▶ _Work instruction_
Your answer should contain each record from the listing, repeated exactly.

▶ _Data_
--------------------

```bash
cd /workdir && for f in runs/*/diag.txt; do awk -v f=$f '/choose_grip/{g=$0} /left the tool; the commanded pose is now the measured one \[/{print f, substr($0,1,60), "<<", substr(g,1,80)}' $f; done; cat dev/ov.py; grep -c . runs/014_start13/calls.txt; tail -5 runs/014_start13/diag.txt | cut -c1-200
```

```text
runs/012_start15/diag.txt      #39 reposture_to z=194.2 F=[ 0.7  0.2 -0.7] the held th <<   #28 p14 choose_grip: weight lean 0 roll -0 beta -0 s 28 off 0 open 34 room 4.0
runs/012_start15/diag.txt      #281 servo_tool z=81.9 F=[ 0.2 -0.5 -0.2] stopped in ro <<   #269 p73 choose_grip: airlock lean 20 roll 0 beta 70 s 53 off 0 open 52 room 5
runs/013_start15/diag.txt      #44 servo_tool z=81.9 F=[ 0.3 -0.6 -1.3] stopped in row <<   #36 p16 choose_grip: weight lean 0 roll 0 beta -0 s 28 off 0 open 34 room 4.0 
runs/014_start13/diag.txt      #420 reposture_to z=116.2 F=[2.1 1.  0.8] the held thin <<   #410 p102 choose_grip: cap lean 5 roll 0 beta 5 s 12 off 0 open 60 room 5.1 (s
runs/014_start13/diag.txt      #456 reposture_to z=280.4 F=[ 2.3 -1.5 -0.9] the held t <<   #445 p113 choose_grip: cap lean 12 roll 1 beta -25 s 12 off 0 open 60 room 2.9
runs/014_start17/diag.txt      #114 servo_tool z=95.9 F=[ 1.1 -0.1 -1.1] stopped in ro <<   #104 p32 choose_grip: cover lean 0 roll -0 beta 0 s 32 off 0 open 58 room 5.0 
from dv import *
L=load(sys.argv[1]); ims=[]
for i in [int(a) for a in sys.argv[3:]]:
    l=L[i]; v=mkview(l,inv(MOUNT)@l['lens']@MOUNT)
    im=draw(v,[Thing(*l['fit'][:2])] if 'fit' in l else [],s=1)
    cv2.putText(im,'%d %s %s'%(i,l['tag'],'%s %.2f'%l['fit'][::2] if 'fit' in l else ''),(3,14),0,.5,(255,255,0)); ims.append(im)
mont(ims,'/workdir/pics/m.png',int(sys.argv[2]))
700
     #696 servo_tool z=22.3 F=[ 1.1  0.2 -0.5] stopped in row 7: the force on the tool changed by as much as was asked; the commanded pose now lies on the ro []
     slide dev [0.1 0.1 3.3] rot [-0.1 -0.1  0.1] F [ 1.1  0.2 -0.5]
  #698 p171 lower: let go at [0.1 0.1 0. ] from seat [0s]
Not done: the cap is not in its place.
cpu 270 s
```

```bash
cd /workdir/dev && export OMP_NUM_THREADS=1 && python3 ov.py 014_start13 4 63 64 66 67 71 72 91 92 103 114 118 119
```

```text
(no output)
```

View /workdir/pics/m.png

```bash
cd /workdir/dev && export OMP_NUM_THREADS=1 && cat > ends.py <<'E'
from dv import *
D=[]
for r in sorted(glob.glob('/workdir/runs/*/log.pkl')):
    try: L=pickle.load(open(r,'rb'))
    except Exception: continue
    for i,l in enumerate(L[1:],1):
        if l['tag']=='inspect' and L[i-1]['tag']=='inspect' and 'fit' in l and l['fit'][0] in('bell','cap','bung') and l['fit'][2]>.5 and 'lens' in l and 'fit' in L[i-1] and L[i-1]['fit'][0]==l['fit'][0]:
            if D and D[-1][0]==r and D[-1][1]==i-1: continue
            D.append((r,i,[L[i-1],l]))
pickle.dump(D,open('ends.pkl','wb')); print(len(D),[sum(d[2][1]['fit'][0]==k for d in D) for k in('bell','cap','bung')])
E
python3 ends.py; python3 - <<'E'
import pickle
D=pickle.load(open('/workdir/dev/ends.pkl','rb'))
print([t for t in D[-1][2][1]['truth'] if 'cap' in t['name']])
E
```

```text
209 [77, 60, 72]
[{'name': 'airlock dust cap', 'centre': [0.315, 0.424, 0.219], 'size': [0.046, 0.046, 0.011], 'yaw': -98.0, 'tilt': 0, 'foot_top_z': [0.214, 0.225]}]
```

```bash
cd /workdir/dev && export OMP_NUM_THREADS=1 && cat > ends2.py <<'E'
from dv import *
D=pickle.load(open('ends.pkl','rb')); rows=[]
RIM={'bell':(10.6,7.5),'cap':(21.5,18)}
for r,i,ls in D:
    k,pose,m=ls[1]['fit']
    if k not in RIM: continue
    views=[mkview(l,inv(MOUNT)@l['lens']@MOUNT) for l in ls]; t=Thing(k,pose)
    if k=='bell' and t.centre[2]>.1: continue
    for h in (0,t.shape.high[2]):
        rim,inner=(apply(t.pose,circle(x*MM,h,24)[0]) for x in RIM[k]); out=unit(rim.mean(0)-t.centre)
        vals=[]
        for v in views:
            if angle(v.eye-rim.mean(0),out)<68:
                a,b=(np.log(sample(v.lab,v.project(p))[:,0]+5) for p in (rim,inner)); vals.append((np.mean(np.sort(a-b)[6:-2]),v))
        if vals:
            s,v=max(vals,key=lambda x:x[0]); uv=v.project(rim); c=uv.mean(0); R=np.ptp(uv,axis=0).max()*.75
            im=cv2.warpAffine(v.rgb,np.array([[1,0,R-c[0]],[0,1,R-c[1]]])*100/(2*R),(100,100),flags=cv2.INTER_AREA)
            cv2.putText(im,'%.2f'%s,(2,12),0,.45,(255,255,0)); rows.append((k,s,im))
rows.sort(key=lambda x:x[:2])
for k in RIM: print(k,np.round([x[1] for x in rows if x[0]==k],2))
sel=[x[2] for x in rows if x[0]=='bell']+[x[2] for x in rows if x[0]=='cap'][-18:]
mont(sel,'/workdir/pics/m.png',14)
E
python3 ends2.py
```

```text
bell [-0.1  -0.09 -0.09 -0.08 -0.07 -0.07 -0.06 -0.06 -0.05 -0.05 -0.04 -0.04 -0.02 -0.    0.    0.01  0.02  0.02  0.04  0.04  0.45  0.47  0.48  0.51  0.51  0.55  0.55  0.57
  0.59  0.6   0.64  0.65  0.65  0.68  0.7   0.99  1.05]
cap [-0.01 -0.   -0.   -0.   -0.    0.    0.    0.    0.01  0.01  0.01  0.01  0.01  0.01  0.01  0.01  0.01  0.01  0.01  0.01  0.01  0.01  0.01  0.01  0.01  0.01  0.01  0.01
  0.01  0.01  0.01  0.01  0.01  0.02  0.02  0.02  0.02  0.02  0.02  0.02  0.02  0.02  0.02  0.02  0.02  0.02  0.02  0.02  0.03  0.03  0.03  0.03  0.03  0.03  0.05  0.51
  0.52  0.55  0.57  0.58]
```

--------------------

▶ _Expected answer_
```bash
cd /workdir && for f in runs/*/diag.txt; do awk -v f=$f '/choose_grip/{g=$0} /left the tool; the commanded pose is now the measured one \[/{print f, substr($0,1,60), "<<", substr(g,1,80)}' $f; done; cat dev/ov.py; grep -c . runs/014_start13/calls.txt; tail -5 runs/014_start13/diag.txt | cut -c1-200
```

```text
runs/012_start15/diag.txt      #39 reposture_to z=194.2 F=[ 0.7  0.2 -0.7] the held th <<   #28 p14 choose_grip: weight lean 0 roll -0 beta -0 s 28 off 0 open 34 room 4.0
runs/012_start15/diag.txt      #281 servo_tool z=81.9 F=[ 0.2 -0.5 -0.2] stopped in ro <<   #269 p73 choose_grip: airlock lean 20 roll 0 beta 70 s 53 off 0 open 52 room 5
runs/013_start15/diag.txt      #44 servo_tool z=81.9 F=[ 0.3 -0.6 -1.3] stopped in row <<   #36 p16 choose_grip: weight lean 0 roll 0 beta -0 s 28 off 0 open 34 room 4.0 
runs/014_start13/diag.txt      #420 reposture_to z=116.2 F=[2.1 1.  0.8] the held thin <<   #410 p102 choose_grip: cap lean 5 roll 0 beta 5 s 12 off 0 open 60 room 5.1 (s
runs/014_start13/diag.txt      #456 reposture_to z=280.4 F=[ 2.3 -1.5 -0.9] the held t <<   #445 p113 choose_grip: cap lean 12 roll 1 beta -25 s 12 off 0 open 60 room 2.9
runs/014_start17/diag.txt      #114 servo_tool z=95.9 F=[ 1.1 -0.1 -1.1] stopped in ro <<   #104 p32 choose_grip: cover lean 0 roll -0 beta 0 s 32 off 0 open 58 room 5.0 
from dv import *
L=load(sys.argv[1]); ims=[]
for i in [int(a) for a in sys.argv[3:]]:
    l=L[i]; v=mkview(l,inv(MOUNT)@l['lens']@MOUNT)
    im=draw(v,[Thing(*l['fit'][:2])] if 'fit' in l else [],s=1)
    cv2.putText(im,'%d %s %s'%(i,l['tag'],'%s %.2f'%l['fit'][::2] if 'fit' in l else ''),(3,14),0,.5,(255,255,0)); ims.append(im)
mont(ims,'/workdir/pics/m.png',int(sys.argv[2]))
700
     #696 servo_tool z=22.3 F=[ 1.1  0.2 -0.5] stopped in row 7: the force on the tool changed by as much as was asked; the commanded pose now lies on the ro []
     slide dev [0.1 0.1 3.3] rot [-0.1 -0.1  0.1] F [ 1.1  0.2 -0.5]
  #698 p171 lower: let go at [0.1 0.1 0. ] from seat [0s]
Not done: the cap is not in its place.
cpu 270 s
```

```bash
cd /workdir/dev && export OMP_NUM_THREADS=1 && python3 ov.py 014_start13 4 63 64 66 67 71 72 91 92 103 114 118 119
```

```text
(no output)
```

View /workdir/pics/m.png

```bash
cd /workdir/dev && export OMP_NUM_THREADS=1 && cat > ends.py <<'E'
from dv import *
D=[]
for r in sorted(glob.glob('/workdir/runs/*/log.pkl')):
    try: L=pickle.load(open(r,'rb'))
    except Exception: continue
    for i,l in enumerate(L[1:],1):
        if l['tag']=='inspect' and L[i-1]['tag']=='inspect' and 'fit' in l and l['fit'][0] in('bell','cap','bung') and l['fit'][2]>.5 and 'lens' in l and 'fit' in L[i-1] and L[i-1]['fit'][0]==l['fit'][0]:
            if D and D[-1][0]==r and D[-1][1]==i-1: continue
            D.append((r,i,[L[i-1],l]))
pickle.dump(D,open('ends.pkl','wb')); print(len(D),[sum(d[2][1]['fit'][0]==k for d in D) for k in('bell','cap','bung')])
E
python3 ends.py; python3 - <<'E'
import pickle
D=pickle.load(open('/workdir/dev/ends.pkl','rb'))
print([t for t in D[-1][2][1]['truth'] if 'cap' in t['name']])
E
```

```text
209 [77, 60, 72]
[{'name': 'airlock dust cap', 'centre': [0.315, 0.424, 0.219], 'size': [0.046, 0.046, 0.011], 'yaw': -98.0, 'tilt': 0, 'foot_top_z': [0.214, 0.225]}]
```

```bash
cd /workdir/dev && export OMP_NUM_THREADS=1 && cat > ends2.py <<'E'
from dv import *
D=pickle.load(open('ends.pkl','rb')); rows=[]
RIM={'bell':(10.6,7.5),'cap':(21.5,18)}
for r,i,ls in D:
    k,pose,m=ls[1]['fit']
    if k not in RIM: continue
    views=[mkview(l,inv(MOUNT)@l['lens']@MOUNT) for l in ls]; t=Thing(k,pose)
    if k=='bell' and t.centre[2]>.1: continue
    for h in (0,t.shape.high[2]):
        rim,inner=(apply(t.pose,circle(x*MM,h,24)[0]) for x in RIM[k]); out=unit(rim.mean(0)-t.centre)
        vals=[]
        for v in views:
            if angle(v.eye-rim.mean(0),out)<68:
                a,b=(np.log(sample(v.lab,v.project(p))[:,0]+5) for p in (rim,inner)); vals.append((np.mean(np.sort(a-b)[6:-2]),v))
        if vals:
            s,v=max(vals,key=lambda x:x[0]); uv=v.project(rim); c=uv.mean(0); R=np.ptp(uv,axis=0).max()*.75
            im=cv2.warpAffine(v.rgb,np.array([[1,0,R-c[0]],[0,1,R-c[1]]])*100/(2*R),(100,100),flags=cv2.INTER_AREA)
            cv2.putText(im,'%.2f'%s,(2,12),0,.45,(255,255,0)); rows.append((k,s,im))
rows.sort(key=lambda x:x[:2])
for k in RIM: print(k,np.round([x[1] for x in rows if x[0]==k],2))
sel=[x[2] for x in rows if x[0]=='bell']+[x[2] for x in rows if x[0]=='cap'][-18:]
mont(sel,'/workdir/pics/m.png',14)
E
python3 ends2.py
```

```text
bell [-0.1  -0.09 -0.09 -0.08 -0.07 -0.07 -0.06 -0.06 -0.05 -0.05 -0.04 -0.04 -0.02 -0.    0.    0.01  0.02  0.02  0.04  0.04  0.45  0.47  0.48  0.51  0.51  0.55  0.55  0.57
  0.59  0.6   0.64  0.65  0.65  0.68  0.7   0.99  1.05]
cap [-0.01 -0.   -0.   -0.   -0.    0.    0.    0.    0.01  0.01  0.01  0.01  0.01  0.01  0.01  0.01  0.01  0.01  0.01  0.01  0.01  0.01  0.01  0.01  0.01  0.01  0.01  0.01
  0.01  0.01  0.01  0.01  0.01  0.02  0.02  0.02  0.02  0.02  0.02  0.02  0.02  0.02  0.02  0.02  0.02  0.02  0.02  0.02  0.03  0.03  0.03  0.03  0.03  0.03  0.05  0.51
  0.52  0.55  0.57  0.58]
```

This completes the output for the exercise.